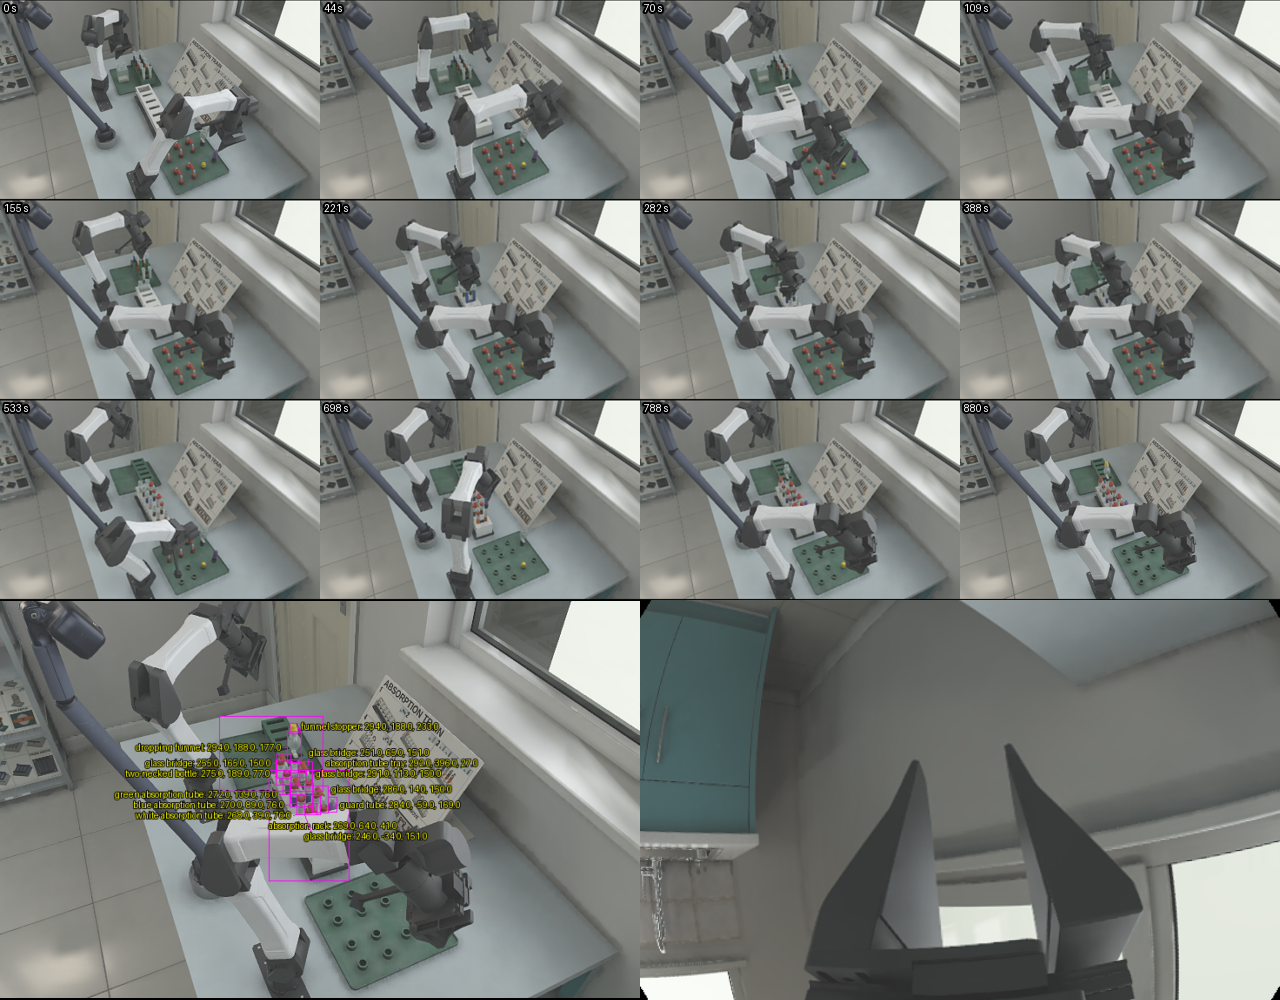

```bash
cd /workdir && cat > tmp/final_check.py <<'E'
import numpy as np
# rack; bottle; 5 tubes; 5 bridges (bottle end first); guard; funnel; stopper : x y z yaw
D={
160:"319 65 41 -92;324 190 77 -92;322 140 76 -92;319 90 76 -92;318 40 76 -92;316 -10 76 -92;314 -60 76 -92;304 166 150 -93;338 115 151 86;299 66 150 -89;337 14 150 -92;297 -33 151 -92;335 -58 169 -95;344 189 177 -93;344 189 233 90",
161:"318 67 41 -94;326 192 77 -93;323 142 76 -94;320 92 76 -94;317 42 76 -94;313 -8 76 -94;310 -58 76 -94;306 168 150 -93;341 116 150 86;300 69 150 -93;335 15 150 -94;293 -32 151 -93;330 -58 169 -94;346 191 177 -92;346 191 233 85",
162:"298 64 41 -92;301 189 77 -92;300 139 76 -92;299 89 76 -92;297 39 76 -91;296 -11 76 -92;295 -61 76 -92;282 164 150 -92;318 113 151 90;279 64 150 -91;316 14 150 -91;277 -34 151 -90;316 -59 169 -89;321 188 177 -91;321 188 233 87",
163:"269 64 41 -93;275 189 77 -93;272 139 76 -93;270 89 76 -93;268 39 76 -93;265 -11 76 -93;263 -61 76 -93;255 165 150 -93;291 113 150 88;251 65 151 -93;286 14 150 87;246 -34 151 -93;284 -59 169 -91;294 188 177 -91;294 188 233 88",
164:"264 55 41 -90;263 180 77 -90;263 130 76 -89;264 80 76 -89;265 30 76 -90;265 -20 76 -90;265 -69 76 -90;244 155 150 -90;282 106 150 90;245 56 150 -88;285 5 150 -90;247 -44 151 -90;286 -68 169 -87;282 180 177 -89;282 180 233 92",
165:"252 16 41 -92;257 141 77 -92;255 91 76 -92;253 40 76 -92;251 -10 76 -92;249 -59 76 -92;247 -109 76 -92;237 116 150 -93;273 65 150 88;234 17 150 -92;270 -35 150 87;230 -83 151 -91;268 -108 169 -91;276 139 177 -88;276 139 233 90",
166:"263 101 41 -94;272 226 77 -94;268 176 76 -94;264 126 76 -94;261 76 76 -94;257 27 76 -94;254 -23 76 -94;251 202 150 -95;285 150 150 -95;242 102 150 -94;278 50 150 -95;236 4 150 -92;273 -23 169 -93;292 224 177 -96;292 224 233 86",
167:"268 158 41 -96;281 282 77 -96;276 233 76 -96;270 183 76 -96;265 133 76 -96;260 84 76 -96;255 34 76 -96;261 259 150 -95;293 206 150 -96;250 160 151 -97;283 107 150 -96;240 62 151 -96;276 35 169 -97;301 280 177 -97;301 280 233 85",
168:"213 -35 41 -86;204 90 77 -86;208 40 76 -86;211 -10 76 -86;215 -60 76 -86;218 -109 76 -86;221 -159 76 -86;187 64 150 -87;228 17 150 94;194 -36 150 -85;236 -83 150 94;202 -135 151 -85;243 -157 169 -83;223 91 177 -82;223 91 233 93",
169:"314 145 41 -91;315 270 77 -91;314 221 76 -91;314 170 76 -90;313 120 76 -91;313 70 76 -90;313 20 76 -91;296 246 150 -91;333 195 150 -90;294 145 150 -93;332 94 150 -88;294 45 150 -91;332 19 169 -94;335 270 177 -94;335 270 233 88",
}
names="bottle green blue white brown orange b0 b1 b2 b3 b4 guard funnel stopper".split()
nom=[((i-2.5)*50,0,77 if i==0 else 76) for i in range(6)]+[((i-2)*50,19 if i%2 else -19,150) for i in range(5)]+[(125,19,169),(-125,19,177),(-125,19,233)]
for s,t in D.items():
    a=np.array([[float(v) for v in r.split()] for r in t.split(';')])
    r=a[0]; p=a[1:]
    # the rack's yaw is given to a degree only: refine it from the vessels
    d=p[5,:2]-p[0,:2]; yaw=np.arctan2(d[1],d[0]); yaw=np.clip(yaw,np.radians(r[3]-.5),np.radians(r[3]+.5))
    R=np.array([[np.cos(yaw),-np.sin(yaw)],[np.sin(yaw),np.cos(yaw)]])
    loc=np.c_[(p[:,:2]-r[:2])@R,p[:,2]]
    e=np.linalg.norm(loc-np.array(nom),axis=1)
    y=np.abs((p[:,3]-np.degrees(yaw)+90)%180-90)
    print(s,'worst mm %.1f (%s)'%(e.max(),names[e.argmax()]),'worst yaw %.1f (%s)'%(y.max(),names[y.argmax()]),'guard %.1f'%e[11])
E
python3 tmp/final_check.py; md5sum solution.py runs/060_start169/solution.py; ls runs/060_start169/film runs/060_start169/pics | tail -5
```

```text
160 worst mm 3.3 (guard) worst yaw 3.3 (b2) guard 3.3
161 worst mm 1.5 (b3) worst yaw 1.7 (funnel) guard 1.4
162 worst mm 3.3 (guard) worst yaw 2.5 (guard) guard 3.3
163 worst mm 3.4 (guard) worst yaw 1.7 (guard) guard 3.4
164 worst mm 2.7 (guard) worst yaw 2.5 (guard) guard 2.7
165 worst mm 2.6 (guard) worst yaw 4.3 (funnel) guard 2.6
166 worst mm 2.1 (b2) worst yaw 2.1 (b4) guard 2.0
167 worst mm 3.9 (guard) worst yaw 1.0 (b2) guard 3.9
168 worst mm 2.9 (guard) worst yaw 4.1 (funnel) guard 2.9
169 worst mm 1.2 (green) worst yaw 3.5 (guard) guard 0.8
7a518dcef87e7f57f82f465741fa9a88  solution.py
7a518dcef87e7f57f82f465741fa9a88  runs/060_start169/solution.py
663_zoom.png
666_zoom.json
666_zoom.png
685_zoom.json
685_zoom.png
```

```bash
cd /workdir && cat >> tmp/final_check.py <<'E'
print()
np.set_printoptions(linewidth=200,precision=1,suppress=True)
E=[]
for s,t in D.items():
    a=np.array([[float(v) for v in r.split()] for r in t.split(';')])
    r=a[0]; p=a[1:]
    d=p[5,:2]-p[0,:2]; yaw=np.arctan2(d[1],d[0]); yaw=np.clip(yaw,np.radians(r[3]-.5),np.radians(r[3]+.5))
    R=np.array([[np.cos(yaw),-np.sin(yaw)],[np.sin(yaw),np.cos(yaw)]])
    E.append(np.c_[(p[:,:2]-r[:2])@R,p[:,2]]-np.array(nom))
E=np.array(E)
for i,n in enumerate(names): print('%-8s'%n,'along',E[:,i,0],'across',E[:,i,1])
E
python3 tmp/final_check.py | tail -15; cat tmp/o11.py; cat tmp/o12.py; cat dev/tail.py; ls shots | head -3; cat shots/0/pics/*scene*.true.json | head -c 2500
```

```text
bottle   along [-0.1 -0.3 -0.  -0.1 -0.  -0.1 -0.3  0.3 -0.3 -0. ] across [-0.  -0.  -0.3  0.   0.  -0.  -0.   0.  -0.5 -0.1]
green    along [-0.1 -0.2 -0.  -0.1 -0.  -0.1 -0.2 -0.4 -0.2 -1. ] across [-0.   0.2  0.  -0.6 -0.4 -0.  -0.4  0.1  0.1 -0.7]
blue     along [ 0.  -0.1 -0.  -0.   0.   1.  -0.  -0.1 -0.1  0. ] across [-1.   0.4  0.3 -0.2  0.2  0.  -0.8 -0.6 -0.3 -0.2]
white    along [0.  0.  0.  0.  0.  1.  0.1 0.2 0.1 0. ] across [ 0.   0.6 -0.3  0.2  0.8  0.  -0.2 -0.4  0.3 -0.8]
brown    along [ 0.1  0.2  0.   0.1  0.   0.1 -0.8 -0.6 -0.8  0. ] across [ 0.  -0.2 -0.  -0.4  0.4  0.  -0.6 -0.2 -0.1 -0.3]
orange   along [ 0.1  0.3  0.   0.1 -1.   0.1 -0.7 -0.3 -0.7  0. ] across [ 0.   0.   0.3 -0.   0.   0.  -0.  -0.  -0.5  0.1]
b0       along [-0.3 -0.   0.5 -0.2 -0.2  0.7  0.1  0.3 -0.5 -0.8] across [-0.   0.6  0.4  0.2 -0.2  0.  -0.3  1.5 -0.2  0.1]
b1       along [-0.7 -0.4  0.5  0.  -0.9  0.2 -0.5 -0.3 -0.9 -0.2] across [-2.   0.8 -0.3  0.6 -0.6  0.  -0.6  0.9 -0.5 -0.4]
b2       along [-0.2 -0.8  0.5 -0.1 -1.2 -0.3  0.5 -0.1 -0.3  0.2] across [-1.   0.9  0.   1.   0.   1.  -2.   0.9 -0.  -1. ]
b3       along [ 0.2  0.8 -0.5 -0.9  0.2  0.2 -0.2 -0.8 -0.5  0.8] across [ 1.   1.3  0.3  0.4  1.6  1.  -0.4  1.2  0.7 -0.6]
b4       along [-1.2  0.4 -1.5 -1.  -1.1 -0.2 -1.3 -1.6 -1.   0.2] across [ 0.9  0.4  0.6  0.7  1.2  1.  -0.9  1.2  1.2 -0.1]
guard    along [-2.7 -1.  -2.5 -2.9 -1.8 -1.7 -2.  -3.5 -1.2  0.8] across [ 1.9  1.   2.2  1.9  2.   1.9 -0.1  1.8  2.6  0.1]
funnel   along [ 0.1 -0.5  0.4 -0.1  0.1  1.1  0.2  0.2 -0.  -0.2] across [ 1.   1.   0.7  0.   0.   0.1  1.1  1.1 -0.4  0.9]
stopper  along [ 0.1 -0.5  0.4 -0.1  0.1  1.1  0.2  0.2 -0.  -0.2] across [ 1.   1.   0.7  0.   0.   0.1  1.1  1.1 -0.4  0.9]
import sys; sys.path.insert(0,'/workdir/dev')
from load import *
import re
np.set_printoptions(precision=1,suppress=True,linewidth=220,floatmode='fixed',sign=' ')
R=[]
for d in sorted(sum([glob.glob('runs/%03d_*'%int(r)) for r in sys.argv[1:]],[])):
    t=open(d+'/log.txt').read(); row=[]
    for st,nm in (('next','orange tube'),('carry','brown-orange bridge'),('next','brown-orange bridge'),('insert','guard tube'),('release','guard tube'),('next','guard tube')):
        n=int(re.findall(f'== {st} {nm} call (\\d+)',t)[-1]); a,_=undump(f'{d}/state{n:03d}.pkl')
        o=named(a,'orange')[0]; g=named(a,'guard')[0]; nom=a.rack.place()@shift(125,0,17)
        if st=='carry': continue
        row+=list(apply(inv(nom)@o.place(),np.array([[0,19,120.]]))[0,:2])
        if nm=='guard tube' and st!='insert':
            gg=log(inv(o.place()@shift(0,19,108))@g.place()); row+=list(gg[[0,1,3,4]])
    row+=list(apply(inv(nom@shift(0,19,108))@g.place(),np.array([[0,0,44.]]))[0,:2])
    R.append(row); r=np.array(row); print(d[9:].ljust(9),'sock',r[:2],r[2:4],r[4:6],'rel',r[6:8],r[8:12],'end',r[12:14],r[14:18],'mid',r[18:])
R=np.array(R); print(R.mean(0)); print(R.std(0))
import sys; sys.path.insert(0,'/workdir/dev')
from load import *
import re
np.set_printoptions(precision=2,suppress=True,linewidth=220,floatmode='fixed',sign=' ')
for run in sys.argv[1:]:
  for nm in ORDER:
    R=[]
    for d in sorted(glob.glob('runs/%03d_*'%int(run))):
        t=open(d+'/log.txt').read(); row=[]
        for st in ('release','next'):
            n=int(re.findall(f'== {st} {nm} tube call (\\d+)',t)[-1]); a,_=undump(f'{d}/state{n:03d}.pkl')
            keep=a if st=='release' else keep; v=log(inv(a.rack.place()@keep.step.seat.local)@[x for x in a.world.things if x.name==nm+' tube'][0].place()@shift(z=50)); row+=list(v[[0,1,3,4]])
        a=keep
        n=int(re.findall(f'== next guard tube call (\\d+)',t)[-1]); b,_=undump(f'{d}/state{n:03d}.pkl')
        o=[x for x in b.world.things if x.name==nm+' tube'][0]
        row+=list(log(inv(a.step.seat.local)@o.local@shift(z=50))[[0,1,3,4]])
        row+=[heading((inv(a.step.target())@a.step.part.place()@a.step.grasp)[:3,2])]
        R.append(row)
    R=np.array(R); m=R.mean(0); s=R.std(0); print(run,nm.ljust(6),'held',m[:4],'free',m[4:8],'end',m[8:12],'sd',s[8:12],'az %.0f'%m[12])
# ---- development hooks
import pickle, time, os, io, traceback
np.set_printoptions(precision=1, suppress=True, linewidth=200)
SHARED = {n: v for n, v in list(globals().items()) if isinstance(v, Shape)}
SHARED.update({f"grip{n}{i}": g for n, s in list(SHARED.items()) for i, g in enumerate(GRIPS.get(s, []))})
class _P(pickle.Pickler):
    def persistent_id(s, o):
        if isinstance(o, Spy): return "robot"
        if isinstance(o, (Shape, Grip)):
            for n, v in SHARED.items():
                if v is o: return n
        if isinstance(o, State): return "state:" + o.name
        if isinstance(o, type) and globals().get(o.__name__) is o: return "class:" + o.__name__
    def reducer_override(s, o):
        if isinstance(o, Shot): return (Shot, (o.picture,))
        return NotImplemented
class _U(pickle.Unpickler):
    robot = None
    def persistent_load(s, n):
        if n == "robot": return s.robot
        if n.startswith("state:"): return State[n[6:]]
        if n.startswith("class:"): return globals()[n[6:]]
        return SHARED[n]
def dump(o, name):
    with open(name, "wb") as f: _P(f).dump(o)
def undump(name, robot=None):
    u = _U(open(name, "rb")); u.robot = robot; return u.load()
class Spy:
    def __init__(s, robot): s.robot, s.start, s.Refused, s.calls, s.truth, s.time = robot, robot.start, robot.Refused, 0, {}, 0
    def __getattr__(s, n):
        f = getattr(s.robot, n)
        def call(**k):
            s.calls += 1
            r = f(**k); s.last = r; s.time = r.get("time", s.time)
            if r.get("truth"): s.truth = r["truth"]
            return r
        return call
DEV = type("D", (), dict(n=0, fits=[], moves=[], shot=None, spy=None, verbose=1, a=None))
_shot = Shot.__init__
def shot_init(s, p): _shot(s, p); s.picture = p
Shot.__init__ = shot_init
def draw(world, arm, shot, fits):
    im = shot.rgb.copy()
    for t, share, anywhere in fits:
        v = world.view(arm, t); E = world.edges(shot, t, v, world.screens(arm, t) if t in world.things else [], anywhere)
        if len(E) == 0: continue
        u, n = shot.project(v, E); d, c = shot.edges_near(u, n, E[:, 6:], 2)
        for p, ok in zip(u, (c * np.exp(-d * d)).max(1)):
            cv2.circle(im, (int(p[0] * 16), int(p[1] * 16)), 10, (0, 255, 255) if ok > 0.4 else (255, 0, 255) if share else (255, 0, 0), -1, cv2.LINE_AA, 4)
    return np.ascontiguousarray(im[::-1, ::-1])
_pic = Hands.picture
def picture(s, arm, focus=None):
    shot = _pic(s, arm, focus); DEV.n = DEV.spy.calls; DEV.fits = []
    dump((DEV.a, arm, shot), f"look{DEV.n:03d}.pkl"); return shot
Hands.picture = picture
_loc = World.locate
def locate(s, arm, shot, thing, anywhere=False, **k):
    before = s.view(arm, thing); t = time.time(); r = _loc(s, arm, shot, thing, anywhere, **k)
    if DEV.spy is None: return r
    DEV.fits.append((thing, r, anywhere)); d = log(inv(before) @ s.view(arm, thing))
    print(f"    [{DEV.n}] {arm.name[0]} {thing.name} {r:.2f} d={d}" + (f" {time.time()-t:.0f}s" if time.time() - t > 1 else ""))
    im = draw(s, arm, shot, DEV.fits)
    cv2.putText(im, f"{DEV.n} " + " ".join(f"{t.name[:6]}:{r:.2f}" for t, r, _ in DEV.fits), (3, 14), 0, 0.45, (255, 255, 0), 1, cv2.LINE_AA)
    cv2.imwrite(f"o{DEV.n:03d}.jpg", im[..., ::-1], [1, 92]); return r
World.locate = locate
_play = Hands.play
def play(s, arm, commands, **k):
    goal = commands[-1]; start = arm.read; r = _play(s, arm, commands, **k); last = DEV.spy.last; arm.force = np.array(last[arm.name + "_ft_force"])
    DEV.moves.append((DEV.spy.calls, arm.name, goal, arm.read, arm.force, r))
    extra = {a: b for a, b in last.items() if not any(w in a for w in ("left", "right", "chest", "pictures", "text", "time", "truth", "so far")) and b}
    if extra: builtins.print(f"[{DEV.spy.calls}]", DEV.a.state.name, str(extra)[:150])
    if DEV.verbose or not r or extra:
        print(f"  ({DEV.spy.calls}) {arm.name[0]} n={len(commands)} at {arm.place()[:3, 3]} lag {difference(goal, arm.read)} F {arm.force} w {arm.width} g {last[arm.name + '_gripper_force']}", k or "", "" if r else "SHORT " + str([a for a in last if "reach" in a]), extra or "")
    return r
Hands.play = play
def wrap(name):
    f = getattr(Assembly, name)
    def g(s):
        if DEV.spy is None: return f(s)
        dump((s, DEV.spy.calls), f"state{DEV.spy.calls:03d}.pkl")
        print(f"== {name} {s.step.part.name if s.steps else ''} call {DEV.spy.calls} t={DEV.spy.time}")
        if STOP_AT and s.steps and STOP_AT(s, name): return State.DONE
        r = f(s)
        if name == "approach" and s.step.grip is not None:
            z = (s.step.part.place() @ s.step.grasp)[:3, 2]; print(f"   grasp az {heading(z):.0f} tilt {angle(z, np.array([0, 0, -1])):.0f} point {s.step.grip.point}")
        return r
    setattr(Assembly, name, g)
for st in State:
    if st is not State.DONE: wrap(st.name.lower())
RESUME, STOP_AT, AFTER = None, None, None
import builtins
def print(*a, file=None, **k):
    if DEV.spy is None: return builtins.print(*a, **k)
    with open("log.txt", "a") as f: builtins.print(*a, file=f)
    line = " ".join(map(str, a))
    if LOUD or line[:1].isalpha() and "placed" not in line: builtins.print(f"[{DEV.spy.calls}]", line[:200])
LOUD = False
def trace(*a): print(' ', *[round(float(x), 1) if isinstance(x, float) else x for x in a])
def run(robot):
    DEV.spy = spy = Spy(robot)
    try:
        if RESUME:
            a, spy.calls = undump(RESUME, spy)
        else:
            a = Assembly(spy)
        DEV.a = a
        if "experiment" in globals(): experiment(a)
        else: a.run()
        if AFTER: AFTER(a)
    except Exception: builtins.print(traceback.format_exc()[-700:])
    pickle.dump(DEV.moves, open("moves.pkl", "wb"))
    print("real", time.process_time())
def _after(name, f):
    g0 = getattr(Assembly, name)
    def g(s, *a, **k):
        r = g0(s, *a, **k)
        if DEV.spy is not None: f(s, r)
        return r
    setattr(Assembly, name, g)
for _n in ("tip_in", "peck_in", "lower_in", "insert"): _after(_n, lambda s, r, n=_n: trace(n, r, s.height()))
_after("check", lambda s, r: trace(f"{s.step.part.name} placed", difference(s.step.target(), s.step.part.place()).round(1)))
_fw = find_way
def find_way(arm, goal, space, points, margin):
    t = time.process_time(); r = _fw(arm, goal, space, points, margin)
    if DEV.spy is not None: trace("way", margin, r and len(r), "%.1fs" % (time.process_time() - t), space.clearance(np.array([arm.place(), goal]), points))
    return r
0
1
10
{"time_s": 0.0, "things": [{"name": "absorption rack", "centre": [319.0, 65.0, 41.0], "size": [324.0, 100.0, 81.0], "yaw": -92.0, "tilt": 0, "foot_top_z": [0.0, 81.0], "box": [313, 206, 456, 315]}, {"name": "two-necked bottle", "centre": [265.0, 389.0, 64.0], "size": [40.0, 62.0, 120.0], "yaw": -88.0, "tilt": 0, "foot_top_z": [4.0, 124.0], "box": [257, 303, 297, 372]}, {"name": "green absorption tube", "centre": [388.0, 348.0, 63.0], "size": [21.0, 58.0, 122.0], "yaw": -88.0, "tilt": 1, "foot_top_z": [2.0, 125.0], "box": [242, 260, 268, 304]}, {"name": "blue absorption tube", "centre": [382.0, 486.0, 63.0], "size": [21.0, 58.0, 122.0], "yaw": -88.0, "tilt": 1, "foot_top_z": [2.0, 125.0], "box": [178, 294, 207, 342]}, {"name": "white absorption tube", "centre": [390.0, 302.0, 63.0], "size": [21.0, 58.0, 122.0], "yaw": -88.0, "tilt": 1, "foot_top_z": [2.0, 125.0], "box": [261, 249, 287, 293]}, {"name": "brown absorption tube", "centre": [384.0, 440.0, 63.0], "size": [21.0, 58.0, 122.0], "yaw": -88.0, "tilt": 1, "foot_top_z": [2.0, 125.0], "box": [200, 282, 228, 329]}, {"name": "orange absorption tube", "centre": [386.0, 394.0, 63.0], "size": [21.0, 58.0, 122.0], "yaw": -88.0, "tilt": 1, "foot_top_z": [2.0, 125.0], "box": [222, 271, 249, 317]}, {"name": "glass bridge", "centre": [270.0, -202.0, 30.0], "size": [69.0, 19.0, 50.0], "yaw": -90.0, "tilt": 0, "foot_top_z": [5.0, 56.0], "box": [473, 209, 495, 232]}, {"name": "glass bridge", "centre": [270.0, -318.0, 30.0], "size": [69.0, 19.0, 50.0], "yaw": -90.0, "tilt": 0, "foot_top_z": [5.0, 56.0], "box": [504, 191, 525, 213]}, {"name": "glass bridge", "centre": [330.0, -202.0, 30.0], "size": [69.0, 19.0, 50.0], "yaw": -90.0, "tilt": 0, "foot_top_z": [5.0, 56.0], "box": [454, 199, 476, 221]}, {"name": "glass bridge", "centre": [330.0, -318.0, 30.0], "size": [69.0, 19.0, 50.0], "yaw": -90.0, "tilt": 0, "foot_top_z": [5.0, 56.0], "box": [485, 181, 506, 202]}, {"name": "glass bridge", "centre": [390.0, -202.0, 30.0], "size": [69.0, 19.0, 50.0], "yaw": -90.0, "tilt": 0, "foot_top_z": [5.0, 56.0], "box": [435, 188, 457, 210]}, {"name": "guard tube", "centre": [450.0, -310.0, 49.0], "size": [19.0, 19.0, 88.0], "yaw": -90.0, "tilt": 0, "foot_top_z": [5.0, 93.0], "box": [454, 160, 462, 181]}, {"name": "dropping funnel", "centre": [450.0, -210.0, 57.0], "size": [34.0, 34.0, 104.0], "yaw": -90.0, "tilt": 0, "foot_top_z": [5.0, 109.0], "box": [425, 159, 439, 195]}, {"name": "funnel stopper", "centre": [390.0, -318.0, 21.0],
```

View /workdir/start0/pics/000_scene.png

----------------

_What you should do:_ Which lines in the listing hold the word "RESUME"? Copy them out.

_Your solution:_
RESUME, STOP_AT, AFTER = None, None, None
        if RESUME:
            a, spy.calls = undump(RESUME, spy)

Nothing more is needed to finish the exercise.